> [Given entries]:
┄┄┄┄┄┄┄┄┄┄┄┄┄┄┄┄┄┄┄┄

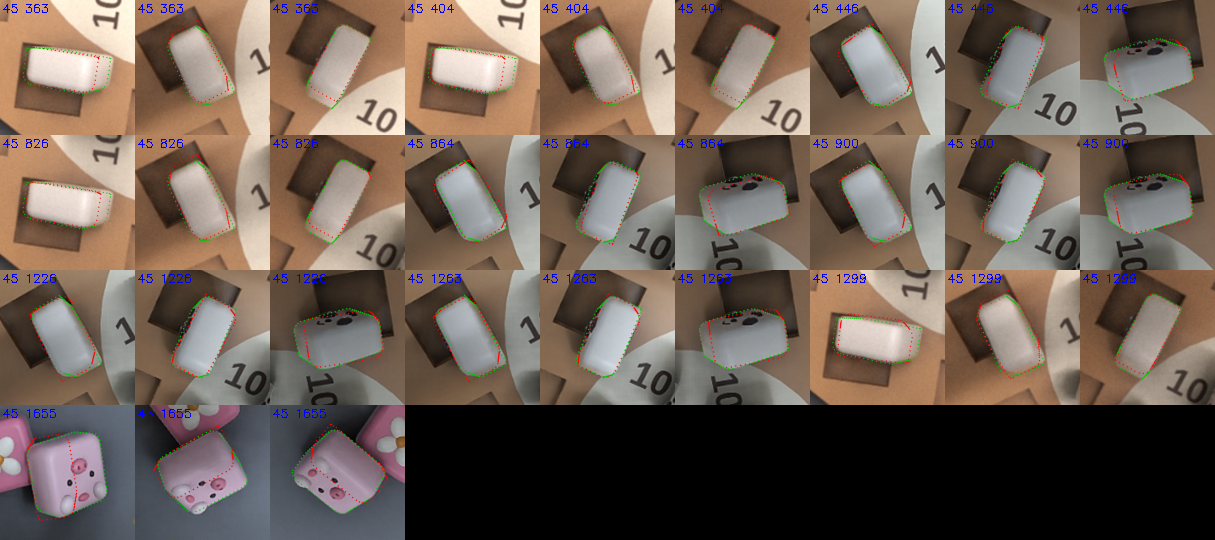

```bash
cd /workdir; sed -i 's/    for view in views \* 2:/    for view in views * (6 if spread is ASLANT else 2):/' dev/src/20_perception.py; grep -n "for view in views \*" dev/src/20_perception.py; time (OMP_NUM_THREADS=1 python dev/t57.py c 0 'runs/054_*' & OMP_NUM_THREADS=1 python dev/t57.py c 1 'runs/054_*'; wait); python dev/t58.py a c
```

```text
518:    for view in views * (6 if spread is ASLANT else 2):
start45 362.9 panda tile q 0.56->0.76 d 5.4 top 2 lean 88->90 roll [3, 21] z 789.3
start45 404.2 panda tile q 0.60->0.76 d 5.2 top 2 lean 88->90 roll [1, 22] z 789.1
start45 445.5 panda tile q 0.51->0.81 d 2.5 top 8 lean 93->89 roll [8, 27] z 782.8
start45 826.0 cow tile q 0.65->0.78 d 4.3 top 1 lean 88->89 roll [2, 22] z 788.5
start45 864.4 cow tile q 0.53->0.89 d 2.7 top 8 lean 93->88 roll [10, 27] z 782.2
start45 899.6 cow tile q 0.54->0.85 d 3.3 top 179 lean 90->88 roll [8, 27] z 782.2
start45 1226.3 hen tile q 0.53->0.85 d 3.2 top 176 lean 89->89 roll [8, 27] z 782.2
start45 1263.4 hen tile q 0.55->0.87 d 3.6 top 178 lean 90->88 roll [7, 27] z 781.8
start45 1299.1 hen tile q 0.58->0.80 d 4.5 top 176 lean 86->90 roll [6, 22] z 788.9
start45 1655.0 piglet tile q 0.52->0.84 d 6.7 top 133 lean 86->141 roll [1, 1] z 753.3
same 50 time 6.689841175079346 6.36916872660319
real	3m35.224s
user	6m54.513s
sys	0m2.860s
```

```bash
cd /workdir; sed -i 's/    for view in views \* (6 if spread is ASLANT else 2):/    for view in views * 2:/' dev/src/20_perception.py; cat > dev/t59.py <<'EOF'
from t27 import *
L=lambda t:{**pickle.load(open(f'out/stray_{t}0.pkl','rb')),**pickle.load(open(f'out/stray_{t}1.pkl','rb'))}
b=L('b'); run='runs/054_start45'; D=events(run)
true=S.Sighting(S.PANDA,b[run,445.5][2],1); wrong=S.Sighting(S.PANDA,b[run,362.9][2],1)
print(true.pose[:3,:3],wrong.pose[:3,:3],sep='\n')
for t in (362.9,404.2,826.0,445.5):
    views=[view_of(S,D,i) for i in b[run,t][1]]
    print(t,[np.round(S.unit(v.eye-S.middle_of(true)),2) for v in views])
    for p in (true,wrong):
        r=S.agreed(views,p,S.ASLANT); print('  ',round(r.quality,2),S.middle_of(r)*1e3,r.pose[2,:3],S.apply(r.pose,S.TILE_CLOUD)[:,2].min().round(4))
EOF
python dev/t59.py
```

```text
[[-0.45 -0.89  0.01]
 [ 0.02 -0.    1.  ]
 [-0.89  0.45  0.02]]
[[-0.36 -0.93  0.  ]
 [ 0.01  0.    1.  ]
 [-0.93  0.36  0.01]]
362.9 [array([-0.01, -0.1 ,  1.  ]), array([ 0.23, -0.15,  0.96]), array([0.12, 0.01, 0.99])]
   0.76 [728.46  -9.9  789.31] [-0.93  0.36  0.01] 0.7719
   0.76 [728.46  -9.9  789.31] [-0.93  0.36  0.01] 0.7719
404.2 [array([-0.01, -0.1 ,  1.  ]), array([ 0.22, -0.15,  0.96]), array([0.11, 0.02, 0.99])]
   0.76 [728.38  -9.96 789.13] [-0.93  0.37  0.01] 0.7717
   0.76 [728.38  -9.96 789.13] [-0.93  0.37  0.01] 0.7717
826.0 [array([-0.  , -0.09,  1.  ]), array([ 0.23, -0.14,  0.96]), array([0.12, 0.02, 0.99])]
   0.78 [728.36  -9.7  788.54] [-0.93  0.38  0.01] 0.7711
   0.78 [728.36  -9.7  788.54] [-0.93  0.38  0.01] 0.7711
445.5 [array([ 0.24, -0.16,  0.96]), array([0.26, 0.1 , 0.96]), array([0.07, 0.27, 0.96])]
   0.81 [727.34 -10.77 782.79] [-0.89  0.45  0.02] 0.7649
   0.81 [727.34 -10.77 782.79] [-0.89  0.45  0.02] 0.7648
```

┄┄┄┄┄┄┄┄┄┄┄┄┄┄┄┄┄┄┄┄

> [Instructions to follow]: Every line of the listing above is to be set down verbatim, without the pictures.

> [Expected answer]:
```bash
cd /workdir; sed -i 's/    for view in views \* 2:/    for view in views * (6 if spread is ASLANT else 2):/' dev/src/20_perception.py; grep -n "for view in views \*" dev/src/20_perception.py; time (OMP_NUM_THREADS=1 python dev/t57.py c 0 'runs/054_*' & OMP_NUM_THREADS=1 python dev/t57.py c 1 'runs/054_*'; wait); python dev/t58.py a c
```

```text
518:    for view in views * (6 if spread is ASLANT else 2):
start45 362.9 panda tile q 0.56->0.76 d 5.4 top 2 lean 88->90 roll [3, 21] z 789.3
start45 404.2 panda tile q 0.60->0.76 d 5.2 top 2 lean 88->90 roll [1, 22] z 789.1
start45 445.5 panda tile q 0.51->0.81 d 2.5 top 8 lean 93->89 roll [8, 27] z 782.8
start45 826.0 cow tile q 0.65->0.78 d 4.3 top 1 lean 88->89 roll [2, 22] z 788.5
start45 864.4 cow tile q 0.53->0.89 d 2.7 top 8 lean 93->88 roll [10, 27] z 782.2
start45 899.6 cow tile q 0.54->0.85 d 3.3 top 179 lean 90->88 roll [8, 27] z 782.2
start45 1226.3 hen tile q 0.53->0.85 d 3.2 top 176 lean 89->89 roll [8, 27] z 782.2
start45 1263.4 hen tile q 0.55->0.87 d 3.6 top 178 lean 90->88 roll [7, 27] z 781.8
start45 1299.1 hen tile q 0.58->0.80 d 4.5 top 176 lean 86->90 roll [6, 22] z 788.9
start45 1655.0 piglet tile q 0.52->0.84 d 6.7 top 133 lean 86->141 roll [1, 1] z 753.3
same 50 time 6.689841175079346 6.36916872660319
real	3m35.224s
user	6m54.513s
sys	0m2.860s
```

```bash
cd /workdir; sed -i 's/    for view in views \* (6 if spread is ASLANT else 2):/    for view in views * 2:/' dev/src/20_perception.py; cat > dev/t59.py <<'EOF'
from t27 import *
L=lambda t:{**pickle.load(open(f'out/stray_{t}0.pkl','rb')),**pickle.load(open(f'out/stray_{t}1.pkl','rb'))}
b=L('b'); run='runs/054_start45'; D=events(run)
true=S.Sighting(S.PANDA,b[run,445.5][2],1); wrong=S.Sighting(S.PANDA,b[run,362.9][2],1)
print(true.pose[:3,:3],wrong.pose[:3,:3],sep='\n')
for t in (362.9,404.2,826.0,445.5):
    views=[view_of(S,D,i) for i in b[run,t][1]]
    print(t,[np.round(S.unit(v.eye-S.middle_of(true)),2) for v in views])
    for p in (true,wrong):
        r=S.agreed(views,p,S.ASLANT); print('  ',round(r.quality,2),S.middle_of(r)*1e3,r.pose[2,:3],S.apply(r.pose,S.TILE_CLOUD)[:,2].min().round(4))
EOF
python dev/t59.py
```

```text
[[-0.45 -0.89  0.01]
 [ 0.02 -0.    1.  ]
 [-0.89  0.45  0.02]]
[[-0.36 -0.93  0.  ]
 [ 0.01  0.    1.  ]
 [-0.93  0.36  0.01]]
362.9 [array([-0.01, -0.1 ,  1.  ]), array([ 0.23, -0.15,  0.96]), array([0.12, 0.01, 0.99])]
   0.76 [728.46  -9.9  789.31] [-0.93  0.36  0.01] 0.7719
   0.76 [728.46  -9.9  789.31] [-0.93  0.36  0.01] 0.7719
404.2 [array([-0.01, -0.1 ,  1.  ]), array([ 0.22, -0.15,  0.96]), array([0.11, 0.02, 0.99])]
   0.76 [728.38  -9.96 789.13] [-0.93  0.37  0.01] 0.7717
   0.76 [728.38  -9.96 789.13] [-0.93  0.37  0.01] 0.7717
826.0 [array([-0.  , -0.09,  1.  ]), array([ 0.23, -0.14,  0.96]), array([0.12, 0.02, 0.99])]
   0.78 [728.36  -9.7  788.54] [-0.93  0.38  0.01] 0.7711
   0.78 [728.36  -9.7  788.54] [-0.93  0.38  0.01] 0.7711
445.5 [array([ 0.24, -0.16,  0.96]), array([0.26, 0.1 , 0.96]), array([0.07, 0.27, 0.96])]
   0.81 [727.34 -10.77 782.79] [-0.89  0.45  0.02] 0.7649
   0.81 [727.34 -10.77 782.79] [-0.89  0.45  0.02] 0.7648
```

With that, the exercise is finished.